# SE580: Lecture 9

## Overview

The binary method problem

A solution: myType

Generic Java

Type inference for generics

## The binary method problem

Consider:

```  class Point {
field x : Integer; field y : Integer;
method infix <= (p : Point) : Boolean {
return this.x < p.x || (this.x == p.x && this.y <= p.y);
}
}
class ColoredPoint extends Point {
field color : Color;
method infix <= (p : ColoredPoint) : Boolean {
return this.x < p.x || (this.x == p.x && ( this.y < p.y || this.y == p.y && this.color <= p.color ) );
}
}
```

This code does not compile. Why not?

This is an instance of the binary method problem.

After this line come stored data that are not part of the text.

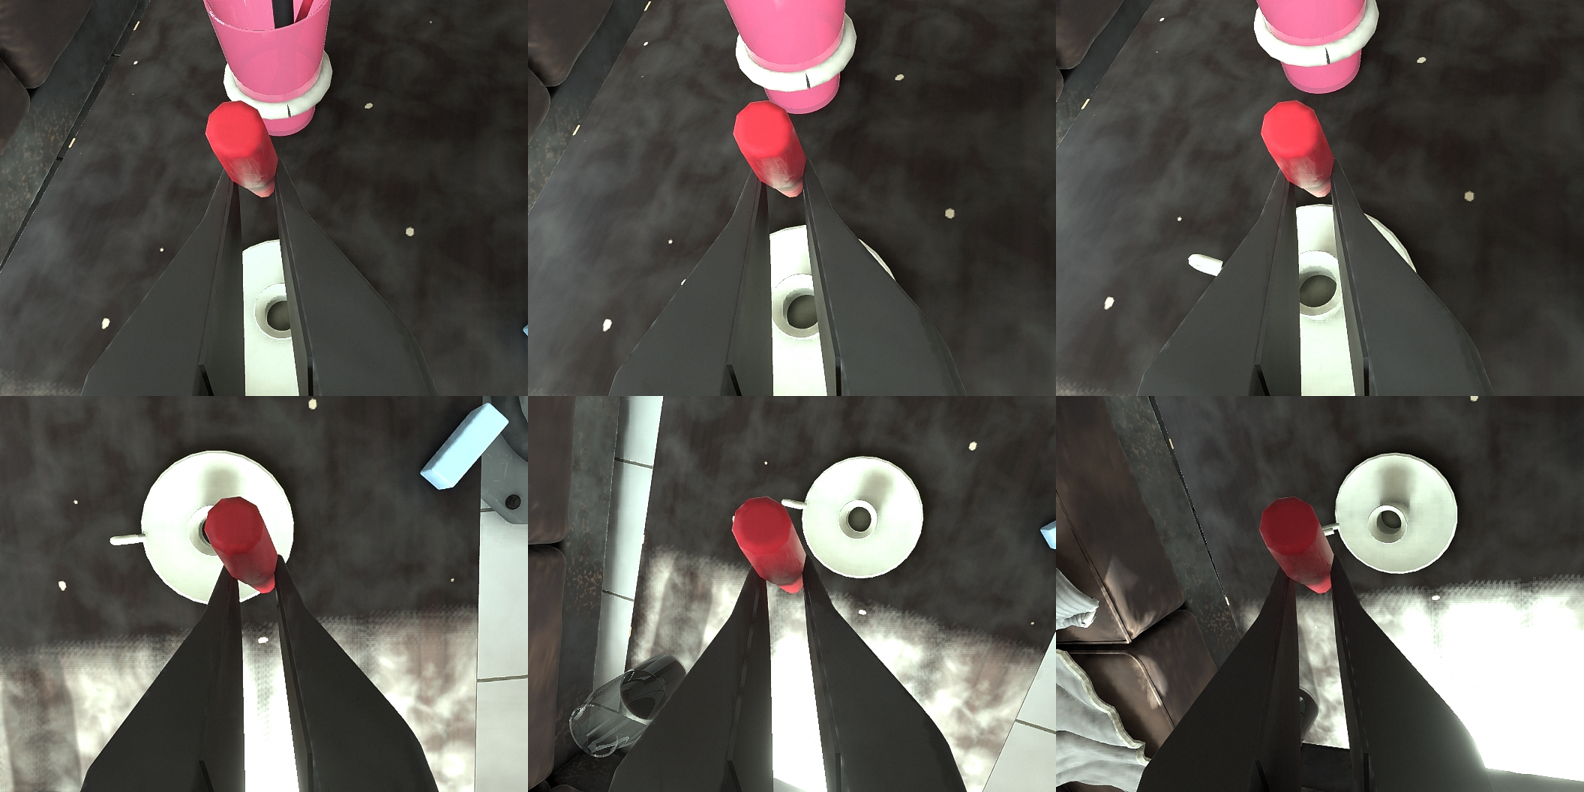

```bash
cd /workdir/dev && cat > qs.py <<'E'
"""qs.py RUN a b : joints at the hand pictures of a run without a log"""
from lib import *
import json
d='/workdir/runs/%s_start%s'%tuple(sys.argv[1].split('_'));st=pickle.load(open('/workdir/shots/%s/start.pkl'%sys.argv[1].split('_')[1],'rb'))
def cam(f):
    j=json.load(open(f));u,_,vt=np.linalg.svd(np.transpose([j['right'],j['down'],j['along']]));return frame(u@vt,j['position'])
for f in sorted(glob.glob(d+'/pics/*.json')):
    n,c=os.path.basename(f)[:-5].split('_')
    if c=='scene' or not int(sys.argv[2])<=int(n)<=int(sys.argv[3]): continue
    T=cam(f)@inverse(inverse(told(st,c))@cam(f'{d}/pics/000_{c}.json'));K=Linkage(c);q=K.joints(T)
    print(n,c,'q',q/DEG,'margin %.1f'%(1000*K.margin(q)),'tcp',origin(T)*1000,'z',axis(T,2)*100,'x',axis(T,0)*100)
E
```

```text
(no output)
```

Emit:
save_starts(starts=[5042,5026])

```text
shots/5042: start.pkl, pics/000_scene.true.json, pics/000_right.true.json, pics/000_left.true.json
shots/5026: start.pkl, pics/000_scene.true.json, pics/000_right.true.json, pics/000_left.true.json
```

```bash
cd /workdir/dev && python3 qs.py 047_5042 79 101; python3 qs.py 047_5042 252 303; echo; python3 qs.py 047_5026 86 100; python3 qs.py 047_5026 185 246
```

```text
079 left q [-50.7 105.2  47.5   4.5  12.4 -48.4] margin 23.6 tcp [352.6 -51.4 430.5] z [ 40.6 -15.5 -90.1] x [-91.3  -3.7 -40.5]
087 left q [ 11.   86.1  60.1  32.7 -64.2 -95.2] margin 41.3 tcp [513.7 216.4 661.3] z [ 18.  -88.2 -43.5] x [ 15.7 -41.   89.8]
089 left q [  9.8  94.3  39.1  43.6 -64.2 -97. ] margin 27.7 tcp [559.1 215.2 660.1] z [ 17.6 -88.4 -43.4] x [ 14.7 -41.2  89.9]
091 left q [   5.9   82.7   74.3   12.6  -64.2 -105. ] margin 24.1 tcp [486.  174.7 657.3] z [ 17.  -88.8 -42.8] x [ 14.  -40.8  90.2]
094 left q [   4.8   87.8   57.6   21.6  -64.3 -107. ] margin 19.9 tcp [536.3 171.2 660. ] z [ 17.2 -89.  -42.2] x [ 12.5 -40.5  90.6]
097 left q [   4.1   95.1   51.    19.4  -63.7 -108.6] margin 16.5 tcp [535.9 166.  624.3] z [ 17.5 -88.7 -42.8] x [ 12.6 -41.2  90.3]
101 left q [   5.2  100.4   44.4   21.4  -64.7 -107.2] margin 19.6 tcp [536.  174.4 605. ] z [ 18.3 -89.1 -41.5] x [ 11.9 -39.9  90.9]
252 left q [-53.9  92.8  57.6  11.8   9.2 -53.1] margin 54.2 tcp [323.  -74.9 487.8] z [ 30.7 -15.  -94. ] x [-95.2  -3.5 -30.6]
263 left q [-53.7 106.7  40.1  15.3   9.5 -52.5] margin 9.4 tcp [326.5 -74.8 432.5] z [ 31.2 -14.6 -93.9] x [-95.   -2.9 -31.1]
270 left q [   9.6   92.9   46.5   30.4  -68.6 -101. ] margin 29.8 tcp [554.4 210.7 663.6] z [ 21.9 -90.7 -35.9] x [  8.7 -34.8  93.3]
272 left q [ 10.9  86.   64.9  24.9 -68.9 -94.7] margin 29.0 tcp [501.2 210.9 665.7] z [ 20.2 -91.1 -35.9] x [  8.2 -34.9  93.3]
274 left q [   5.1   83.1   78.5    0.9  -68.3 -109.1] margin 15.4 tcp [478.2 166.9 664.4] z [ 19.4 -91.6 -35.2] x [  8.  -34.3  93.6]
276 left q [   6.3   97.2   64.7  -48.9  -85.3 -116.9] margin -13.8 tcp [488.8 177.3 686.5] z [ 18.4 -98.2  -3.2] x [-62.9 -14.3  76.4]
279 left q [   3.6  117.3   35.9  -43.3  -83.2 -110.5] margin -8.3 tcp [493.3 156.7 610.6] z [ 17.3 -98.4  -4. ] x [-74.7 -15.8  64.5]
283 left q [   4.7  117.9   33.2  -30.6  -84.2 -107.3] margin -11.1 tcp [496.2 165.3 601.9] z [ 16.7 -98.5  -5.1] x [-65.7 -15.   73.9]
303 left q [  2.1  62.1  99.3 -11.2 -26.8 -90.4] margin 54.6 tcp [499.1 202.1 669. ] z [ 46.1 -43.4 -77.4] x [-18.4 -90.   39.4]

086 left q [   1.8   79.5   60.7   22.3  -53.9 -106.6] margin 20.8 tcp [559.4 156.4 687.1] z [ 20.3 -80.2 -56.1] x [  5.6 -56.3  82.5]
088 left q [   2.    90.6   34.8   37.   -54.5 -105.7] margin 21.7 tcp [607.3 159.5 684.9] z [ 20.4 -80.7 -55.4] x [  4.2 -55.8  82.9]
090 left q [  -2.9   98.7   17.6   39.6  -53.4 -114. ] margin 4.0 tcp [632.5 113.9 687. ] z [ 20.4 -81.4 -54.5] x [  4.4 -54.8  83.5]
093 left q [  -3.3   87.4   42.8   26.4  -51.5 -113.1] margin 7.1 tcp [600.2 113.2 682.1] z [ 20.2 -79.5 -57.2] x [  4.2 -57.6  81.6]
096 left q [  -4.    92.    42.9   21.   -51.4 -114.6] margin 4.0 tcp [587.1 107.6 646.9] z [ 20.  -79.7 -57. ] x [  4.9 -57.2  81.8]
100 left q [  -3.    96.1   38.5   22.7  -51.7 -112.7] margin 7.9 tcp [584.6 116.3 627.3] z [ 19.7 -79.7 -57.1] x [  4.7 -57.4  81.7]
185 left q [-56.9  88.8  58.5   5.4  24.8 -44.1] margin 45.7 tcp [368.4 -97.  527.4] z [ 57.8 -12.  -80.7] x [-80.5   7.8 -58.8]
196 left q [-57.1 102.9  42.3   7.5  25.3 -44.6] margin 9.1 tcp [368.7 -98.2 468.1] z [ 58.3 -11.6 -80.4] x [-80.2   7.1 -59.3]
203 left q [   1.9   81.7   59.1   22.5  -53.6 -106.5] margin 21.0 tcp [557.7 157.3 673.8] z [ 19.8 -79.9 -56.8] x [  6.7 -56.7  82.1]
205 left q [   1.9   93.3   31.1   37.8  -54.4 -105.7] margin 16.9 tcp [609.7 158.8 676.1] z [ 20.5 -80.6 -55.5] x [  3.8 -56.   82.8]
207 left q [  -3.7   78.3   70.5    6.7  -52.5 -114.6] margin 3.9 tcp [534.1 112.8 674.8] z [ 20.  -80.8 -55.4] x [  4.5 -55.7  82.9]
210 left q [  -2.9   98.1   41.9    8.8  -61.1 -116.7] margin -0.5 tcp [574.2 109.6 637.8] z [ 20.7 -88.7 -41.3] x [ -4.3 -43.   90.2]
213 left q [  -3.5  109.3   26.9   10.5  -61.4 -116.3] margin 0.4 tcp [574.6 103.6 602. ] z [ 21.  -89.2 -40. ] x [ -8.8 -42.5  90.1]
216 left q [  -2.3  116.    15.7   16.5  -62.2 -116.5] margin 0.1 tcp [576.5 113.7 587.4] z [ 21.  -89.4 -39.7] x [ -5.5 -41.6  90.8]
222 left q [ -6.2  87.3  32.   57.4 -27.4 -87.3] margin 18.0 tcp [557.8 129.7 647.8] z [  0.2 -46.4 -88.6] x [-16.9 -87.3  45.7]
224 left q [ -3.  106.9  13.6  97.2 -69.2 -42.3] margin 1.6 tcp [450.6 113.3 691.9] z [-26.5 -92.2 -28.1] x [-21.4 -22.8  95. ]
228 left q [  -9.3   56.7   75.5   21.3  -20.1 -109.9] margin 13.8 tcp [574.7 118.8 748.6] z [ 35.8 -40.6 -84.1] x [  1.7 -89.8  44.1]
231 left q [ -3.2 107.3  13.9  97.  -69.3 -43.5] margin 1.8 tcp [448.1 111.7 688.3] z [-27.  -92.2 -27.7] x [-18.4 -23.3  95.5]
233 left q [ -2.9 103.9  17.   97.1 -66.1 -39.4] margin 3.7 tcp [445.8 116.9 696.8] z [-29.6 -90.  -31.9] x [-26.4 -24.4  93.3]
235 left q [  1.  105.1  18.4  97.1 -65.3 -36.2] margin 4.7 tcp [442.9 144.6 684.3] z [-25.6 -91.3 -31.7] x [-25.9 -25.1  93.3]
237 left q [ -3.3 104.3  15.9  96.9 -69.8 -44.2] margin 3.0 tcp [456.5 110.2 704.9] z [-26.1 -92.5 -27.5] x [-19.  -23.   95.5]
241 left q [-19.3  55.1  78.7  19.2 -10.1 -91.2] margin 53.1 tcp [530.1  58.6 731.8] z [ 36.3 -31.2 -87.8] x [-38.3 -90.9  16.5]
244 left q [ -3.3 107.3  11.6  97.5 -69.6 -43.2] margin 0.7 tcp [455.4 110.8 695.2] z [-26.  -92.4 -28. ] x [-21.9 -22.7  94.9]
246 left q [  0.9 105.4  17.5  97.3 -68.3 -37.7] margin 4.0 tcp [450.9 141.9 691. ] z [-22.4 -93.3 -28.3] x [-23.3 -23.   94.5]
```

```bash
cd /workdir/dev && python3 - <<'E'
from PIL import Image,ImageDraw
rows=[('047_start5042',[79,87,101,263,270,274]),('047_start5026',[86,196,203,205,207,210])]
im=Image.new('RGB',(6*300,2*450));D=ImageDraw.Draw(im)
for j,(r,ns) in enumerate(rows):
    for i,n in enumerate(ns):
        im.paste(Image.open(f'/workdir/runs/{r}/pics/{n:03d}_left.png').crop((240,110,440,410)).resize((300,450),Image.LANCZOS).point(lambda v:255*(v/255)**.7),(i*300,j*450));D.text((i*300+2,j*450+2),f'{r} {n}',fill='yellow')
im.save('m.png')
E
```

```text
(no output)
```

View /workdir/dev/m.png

## The binary method problem

Java's solution (almost):

```  interface Comparable { method infix <= (p : Comparable) : Boolean; }
class Point implements Comparable {
field x : Integer; field y : Integer;
method infix <= (p : Comparable) : Boolean {
return this.x < p.x || (this.x == p.x && this.y <= p.y);
}
}
class ColoredPoint extends Point {
method infix <= (p : Comparable) : Boolean {
return this.x < p.x || (this.x == p.x && ( this.y < p.y || this.y == p.y && this.color <= p.color ) );
}
}
```

This code does not compile. Why not? What can we do about it?

## Introducing myType

Another possible solution:

```  class Point {
field x : Integer; field y : Integer;
method infix <= (p : myType) : Boolean {
return this.x < p.x || (this.x == p.x && this.y <= p.y);
}
}
class ColoredPoint extends Point {
field color : Color;
method infix <= (p : myType) : Boolean {
return this.x < p.x || (this.x == p.x && ( this.y < p.y || this.y == p.y && this.color <= p.color ) );
}
}
```

What is `myType` doing here?

## Introducing myType

Another example: cloning. How does Java handle cloning?

An alternative:

```  class Point {
...
field cloner : Cloner[myType];
method clone () : myType { return cloner.clone (this); }
}
interface Cloner [type a] { method clone (x : a) : a; }
class PointFactory implements Cloner[Point] {
method build (x : Integer, y : Integer) : Point { ... }
method clone (p : Point) : Point { ... }
}
```

How can we finish this example?

If `p:Point` we can now write `let q : Point = p.clone ();`

## A problem with myType

```  class Foo {
method m (x : myType) : Integer { return 0; }
}
class Bar extends Foo {
field b : Integer;
method m (x : myType) : Integer { return x.b; }
}
let x : Foo = new Foo {};
let y : Bar = new Bar { b = 37 };
let z : Foo = y;
z.m (x);
}
```

What is the problem? How can we fix this?

## Semantics of myType

Classes now declare a `myType` type variable:

```  class Foo extended myType {
// myType <# Foo is a local type variable here.
}
```

What changes to the syntax / dynamic semantics / static semantics are needed?

## Homework

Last homework! Implement `myType`.

## Another solution: F-bounded polymorphism

Another solution (adopted by Generic Java):

```  interface Comparable [type a] { method infix <= (x : a) : Boolean; }
class Foo implements Comparable[Foo] { ... }
class Bar implements Comparable[Bar] { ... }
interface SortedList [type a implements Comparable[a]] extends List[a] {
method insert (x : a) : SortedList[a];
}
```

How can we implement `SortedList`?

## Type inference for generics

An example Java 1.5 program:

```public class Example {
public static void main (String [] args) {
Ref<String> r = build ();
r.set ("hello");
System.out.println (r.get ());
}
static <A> Ref<A> build () {
return new Ref<A> ();
}
static <A> Ref<A> build (A x) {
Ref<A> result = build (); result.set (x); return result;
}
}
class Ref<A> {
A contents;
public void set (A x) { contents = x; }
public A get () { return contents; }
}
```

Note the code: `build ()` what is odd here?

## Type inference for generics

Generic Java does type inference on generic methods.

You write:

```        Ref<String> a = build ();
Ref<String> b = build ("hello");
```

The compiler figures out:

```        Ref<String> a = build<String> ();
Ref<String> b = build<String> ("hello");
```

Why does Java include type inference for generic methods?

## Type inference for generics

Two strategies for type inference for generic methods:

1. C++ bottom-up.

2. Standard ML constraint-solving (the Hindley-Milner algorithm).